US 12,093,645 B2
Inter-training of pre-trained transformer-based language models using partitioning and classification
Eyal Shnarch, Tel Aviv (IL); Ariel Gera, Haifa (IL); Alon Halfon, Rishon Lezion (IL); Lena Dankin, Haifa (IL); Leshem Choshen, Haifa (IL); Ranit Aharonov, Ramat Hasharon (IL); and Noam Slonim, Beit HaKerem (IL)
Assigned to International Business Machines Corporation, Armonk, NY (US)
Filed by International Business Machines Corporation, Armonk, NY (US)
Filed on Sep. 14, 2021, as Appl. No. 17/474,364.
Prior Publication US 2023/0078698 A1, Mar. 16, 2023
Int. Cl. G06F 40/279 (2020.01); G10L 25/30 (2013.01)

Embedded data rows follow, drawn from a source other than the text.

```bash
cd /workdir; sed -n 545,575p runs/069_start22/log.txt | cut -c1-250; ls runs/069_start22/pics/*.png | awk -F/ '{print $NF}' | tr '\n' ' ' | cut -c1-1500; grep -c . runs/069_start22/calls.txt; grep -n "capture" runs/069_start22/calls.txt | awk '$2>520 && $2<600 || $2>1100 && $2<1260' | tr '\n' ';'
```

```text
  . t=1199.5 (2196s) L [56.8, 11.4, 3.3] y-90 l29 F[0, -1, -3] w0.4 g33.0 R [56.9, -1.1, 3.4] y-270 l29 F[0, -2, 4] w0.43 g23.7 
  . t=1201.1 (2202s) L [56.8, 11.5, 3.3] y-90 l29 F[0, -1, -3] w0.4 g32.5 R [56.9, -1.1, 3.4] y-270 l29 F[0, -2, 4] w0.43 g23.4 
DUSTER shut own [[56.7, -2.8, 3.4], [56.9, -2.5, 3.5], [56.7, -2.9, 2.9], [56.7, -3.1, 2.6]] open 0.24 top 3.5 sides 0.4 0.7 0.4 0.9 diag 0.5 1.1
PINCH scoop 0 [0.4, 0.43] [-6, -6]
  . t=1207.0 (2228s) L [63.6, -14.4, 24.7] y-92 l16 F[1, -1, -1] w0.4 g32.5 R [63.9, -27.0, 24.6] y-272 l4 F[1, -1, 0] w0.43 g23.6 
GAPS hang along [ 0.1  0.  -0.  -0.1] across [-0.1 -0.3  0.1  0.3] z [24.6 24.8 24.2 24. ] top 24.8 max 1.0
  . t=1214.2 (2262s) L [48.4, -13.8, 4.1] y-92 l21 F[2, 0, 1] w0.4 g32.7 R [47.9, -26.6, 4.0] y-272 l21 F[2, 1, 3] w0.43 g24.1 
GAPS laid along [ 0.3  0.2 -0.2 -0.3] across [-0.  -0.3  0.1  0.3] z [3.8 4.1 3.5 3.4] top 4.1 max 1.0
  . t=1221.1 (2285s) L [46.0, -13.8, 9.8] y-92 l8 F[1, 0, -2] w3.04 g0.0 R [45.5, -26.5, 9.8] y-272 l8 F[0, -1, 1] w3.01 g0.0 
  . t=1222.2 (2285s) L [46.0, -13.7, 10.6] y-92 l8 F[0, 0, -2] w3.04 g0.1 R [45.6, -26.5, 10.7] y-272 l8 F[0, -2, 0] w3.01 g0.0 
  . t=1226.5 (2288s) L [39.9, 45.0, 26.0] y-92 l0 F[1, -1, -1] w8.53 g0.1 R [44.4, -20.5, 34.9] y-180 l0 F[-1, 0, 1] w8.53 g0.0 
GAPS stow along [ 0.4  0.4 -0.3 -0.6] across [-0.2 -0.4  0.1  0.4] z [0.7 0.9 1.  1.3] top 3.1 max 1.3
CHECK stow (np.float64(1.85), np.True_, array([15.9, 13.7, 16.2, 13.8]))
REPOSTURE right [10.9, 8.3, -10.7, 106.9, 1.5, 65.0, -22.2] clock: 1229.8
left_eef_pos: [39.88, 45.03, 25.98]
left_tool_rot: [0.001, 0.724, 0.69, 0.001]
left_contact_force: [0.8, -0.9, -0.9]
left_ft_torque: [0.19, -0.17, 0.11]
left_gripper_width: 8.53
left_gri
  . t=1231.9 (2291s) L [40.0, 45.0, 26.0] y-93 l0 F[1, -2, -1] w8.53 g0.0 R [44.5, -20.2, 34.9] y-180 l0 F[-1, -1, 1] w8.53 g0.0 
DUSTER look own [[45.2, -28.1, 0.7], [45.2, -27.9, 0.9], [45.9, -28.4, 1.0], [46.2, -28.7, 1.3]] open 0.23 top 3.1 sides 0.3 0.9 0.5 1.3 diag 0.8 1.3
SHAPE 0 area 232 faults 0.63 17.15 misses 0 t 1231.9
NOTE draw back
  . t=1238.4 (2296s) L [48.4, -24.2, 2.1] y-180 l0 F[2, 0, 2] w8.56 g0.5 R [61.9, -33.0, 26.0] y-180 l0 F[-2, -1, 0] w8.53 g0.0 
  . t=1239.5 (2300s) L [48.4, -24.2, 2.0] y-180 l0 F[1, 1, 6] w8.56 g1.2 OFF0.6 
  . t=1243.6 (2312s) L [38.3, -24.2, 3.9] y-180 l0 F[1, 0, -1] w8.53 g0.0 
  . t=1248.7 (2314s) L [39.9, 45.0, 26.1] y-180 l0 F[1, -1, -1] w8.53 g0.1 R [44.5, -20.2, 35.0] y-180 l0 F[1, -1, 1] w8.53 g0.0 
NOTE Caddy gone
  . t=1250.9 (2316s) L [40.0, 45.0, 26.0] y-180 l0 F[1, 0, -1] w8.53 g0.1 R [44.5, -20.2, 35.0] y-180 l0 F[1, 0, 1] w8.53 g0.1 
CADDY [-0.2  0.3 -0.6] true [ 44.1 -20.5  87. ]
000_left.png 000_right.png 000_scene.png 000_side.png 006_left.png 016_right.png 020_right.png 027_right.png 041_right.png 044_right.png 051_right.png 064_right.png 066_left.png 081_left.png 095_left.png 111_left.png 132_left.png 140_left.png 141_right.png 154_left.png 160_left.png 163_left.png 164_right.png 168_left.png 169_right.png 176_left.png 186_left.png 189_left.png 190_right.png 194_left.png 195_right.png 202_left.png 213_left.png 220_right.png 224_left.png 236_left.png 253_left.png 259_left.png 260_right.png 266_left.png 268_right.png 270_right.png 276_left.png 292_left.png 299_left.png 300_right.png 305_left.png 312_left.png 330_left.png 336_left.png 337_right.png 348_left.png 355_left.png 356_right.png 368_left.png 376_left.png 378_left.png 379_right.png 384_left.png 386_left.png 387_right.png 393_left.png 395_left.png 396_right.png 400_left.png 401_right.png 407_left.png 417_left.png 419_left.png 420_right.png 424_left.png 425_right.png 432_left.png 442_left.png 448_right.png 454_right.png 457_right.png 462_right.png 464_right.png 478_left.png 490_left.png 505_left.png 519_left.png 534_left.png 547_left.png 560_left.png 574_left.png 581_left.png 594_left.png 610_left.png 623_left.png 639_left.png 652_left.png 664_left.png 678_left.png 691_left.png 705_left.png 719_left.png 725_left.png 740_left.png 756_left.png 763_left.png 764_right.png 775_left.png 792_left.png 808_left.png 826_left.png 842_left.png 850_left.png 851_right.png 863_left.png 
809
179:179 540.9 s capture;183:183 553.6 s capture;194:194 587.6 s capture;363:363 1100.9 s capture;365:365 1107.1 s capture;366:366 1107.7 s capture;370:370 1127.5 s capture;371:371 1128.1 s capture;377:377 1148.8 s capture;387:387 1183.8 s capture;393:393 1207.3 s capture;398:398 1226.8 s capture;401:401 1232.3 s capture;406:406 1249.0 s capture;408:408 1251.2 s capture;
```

CPC G06F 40/279 (2020.01) [G10L 25/30 (2013.01)] 14 Claims
OG exemplary drawing
 
1. A system, comprising a processor to:
pre-train a transformer-based language model on a general domain;
inter-train the pre-trained transformer-based language model using mask language modeling to generate a mask language modeling (MLM) inter-trained transformer-based pre-trained language model;
inter-train the MLM inter-trained transformer-based pre-trained language model using partitioning and classification to generate a doubly inter-trained transformer-based pre-trained language model, wherein the partitioning comprises a clustering based on bag of words representations on a stemmed text to partition, according to class labels, unlabeled training data into clusters of text instances and wherein the inter-training the MLM inter-trained transformer-based pre-trained language model comprises using the clusters of text instances as labeled data for an intermediate training task; and
fine-tune the doubly inter-trained transformer-based pre-trained language model on a target task to generate a fine-tuned transformer-based language model.